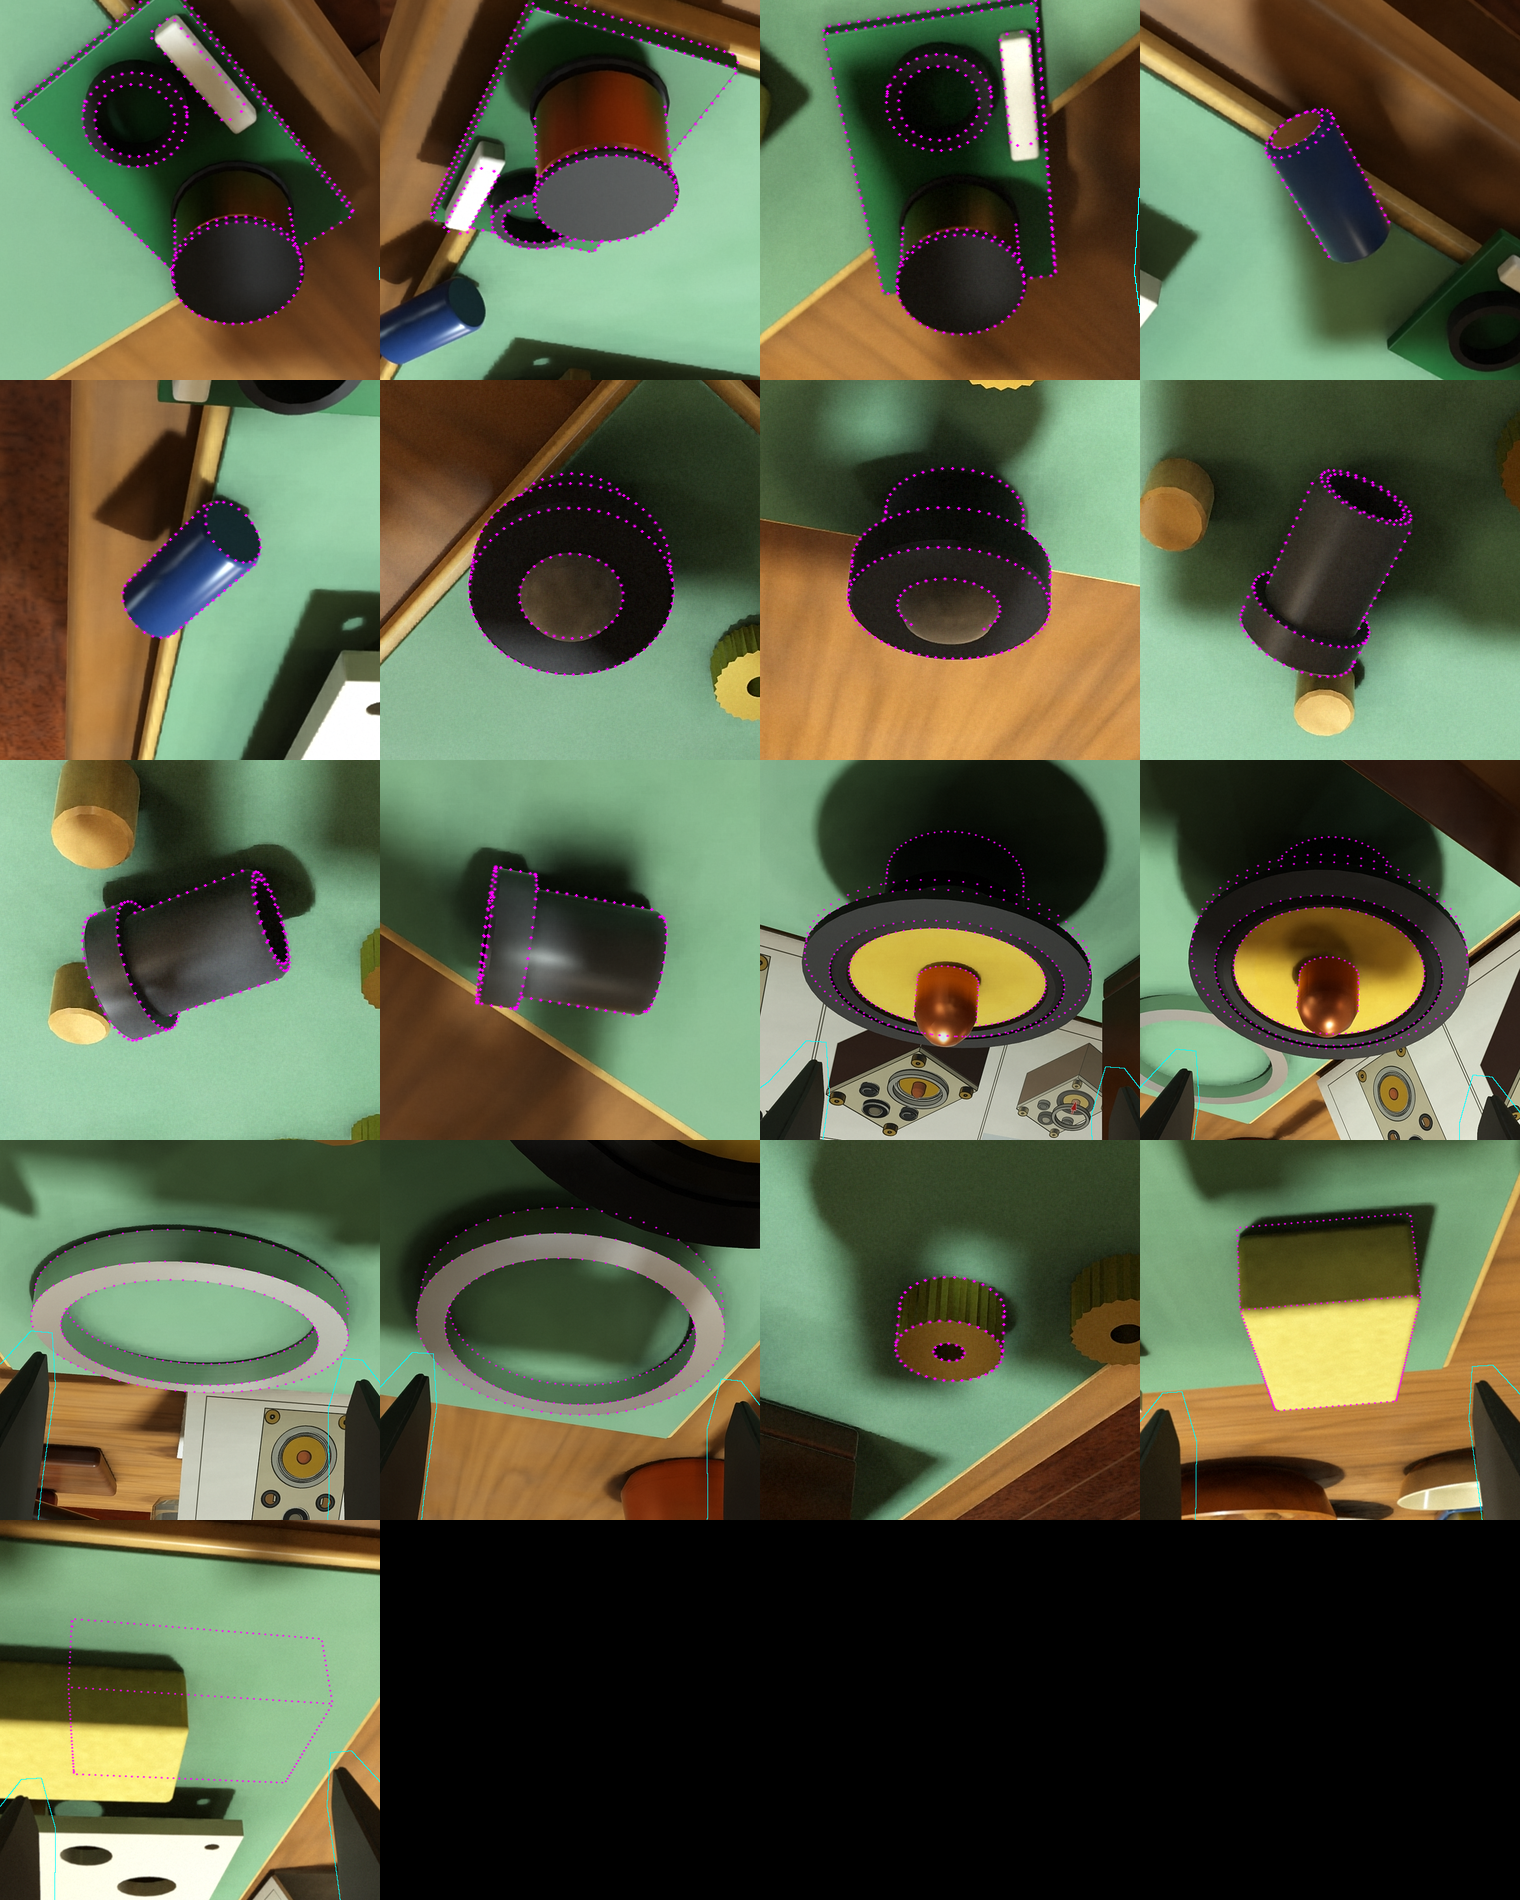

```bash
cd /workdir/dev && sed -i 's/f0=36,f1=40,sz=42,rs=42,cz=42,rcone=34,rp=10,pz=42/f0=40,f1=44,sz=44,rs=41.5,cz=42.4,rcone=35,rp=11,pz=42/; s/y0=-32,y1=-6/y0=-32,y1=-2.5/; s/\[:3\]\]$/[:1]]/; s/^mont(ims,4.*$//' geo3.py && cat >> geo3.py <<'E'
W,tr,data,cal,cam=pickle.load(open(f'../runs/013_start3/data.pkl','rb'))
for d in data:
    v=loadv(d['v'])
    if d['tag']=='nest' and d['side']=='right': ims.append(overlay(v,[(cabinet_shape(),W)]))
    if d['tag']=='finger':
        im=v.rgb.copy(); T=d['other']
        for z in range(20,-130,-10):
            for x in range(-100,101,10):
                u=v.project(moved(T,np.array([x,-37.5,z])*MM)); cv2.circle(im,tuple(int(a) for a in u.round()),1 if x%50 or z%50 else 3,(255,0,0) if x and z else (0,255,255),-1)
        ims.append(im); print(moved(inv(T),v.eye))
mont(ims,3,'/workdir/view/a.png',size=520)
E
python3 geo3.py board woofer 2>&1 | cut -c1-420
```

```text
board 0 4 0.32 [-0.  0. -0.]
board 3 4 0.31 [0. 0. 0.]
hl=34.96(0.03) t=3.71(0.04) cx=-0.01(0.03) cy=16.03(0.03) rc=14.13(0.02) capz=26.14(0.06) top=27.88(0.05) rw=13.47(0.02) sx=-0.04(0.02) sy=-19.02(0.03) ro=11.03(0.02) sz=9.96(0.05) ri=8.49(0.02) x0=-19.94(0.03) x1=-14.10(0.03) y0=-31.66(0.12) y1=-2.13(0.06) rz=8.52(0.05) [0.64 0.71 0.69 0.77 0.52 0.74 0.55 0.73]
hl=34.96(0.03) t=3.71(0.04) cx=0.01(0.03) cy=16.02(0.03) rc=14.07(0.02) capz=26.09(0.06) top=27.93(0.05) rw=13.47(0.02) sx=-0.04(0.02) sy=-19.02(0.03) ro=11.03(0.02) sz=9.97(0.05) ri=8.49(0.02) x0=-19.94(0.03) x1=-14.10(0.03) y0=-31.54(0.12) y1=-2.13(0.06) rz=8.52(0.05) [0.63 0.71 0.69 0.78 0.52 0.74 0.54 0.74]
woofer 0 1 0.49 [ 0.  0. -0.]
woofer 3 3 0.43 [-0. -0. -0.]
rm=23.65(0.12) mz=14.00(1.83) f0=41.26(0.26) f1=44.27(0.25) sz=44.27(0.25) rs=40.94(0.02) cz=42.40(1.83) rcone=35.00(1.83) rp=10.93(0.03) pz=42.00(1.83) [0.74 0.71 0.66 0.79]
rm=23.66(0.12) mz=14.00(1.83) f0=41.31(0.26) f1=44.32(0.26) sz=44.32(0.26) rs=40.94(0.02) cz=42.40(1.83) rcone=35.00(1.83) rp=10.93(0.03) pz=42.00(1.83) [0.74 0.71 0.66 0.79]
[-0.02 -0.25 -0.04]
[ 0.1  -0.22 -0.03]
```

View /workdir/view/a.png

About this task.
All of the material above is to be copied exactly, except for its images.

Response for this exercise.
```bash
cd /workdir/dev && sed -i 's/f0=36,f1=40,sz=42,rs=42,cz=42,rcone=34,rp=10,pz=42/f0=40,f1=44,sz=44,rs=41.5,cz=42.4,rcone=35,rp=11,pz=42/; s/y0=-32,y1=-6/y0=-32,y1=-2.5/; s/\[:3\]\]$/[:1]]/; s/^mont(ims,4.*$//' geo3.py && cat >> geo3.py <<'E'
W,tr,data,cal,cam=pickle.load(open(f'../runs/013_start3/data.pkl','rb'))
for d in data:
    v=loadv(d['v'])
    if d['tag']=='nest' and d['side']=='right': ims.append(overlay(v,[(cabinet_shape(),W)]))
    if d['tag']=='finger':
        im=v.rgb.copy(); T=d['other']
        for z in range(20,-130,-10):
            for x in range(-100,101,10):
                u=v.project(moved(T,np.array([x,-37.5,z])*MM)); cv2.circle(im,tuple(int(a) for a in u.round()),1 if x%50 or z%50 else 3,(255,0,0) if x and z else (0,255,255),-1)
        ims.append(im); print(moved(inv(T),v.eye))
mont(ims,3,'/workdir/view/a.png',size=520)
E
python3 geo3.py board woofer 2>&1 | cut -c1-420
```

```text
board 0 4 0.32 [-0.  0. -0.]
board 3 4 0.31 [0. 0. 0.]
hl=34.96(0.03) t=3.71(0.04) cx=-0.01(0.03) cy=16.03(0.03) rc=14.13(0.02) capz=26.14(0.06) top=27.88(0.05) rw=13.47(0.02) sx=-0.04(0.02) sy=-19.02(0.03) ro=11.03(0.02) sz=9.96(0.05) ri=8.49(0.02) x0=-19.94(0.03) x1=-14.10(0.03) y0=-31.66(0.12) y1=-2.13(0.06) rz=8.52(0.05) [0.64 0.71 0.69 0.77 0.52 0.74 0.55 0.73]
hl=34.96(0.03) t=3.71(0.04) cx=0.01(0.03) cy=16.02(0.03) rc=14.07(0.02) capz=26.09(0.06) top=27.93(0.05) rw=13.47(0.02) sx=-0.04(0.02) sy=-19.02(0.03) ro=11.03(0.02) sz=9.97(0.05) ri=8.49(0.02) x0=-19.94(0.03) x1=-14.10(0.03) y0=-31.54(0.12) y1=-2.13(0.06) rz=8.52(0.05) [0.63 0.71 0.69 0.78 0.52 0.74 0.54 0.74]
woofer 0 1 0.49 [ 0.  0. -0.]
woofer 3 3 0.43 [-0. -0. -0.]
rm=23.65(0.12) mz=14.00(1.83) f0=41.26(0.26) f1=44.27(0.25) sz=44.27(0.25) rs=40.94(0.02) cz=42.40(1.83) rcone=35.00(1.83) rp=10.93(0.03) pz=42.00(1.83) [0.74 0.71 0.66 0.79]
rm=23.66(0.12) mz=14.00(1.83) f0=41.31(0.26) f1=44.32(0.26) sz=44.32(0.26) rs=40.94(0.02) cz=42.40(1.83) rcone=35.00(1.83) rp=10.93(0.03) pz=42.00(1.83) [0.74 0.71 0.66 0.79]
[-0.02 -0.25 -0.04]
[ 0.1  -0.22 -0.03]
```

View /workdir/view/a.png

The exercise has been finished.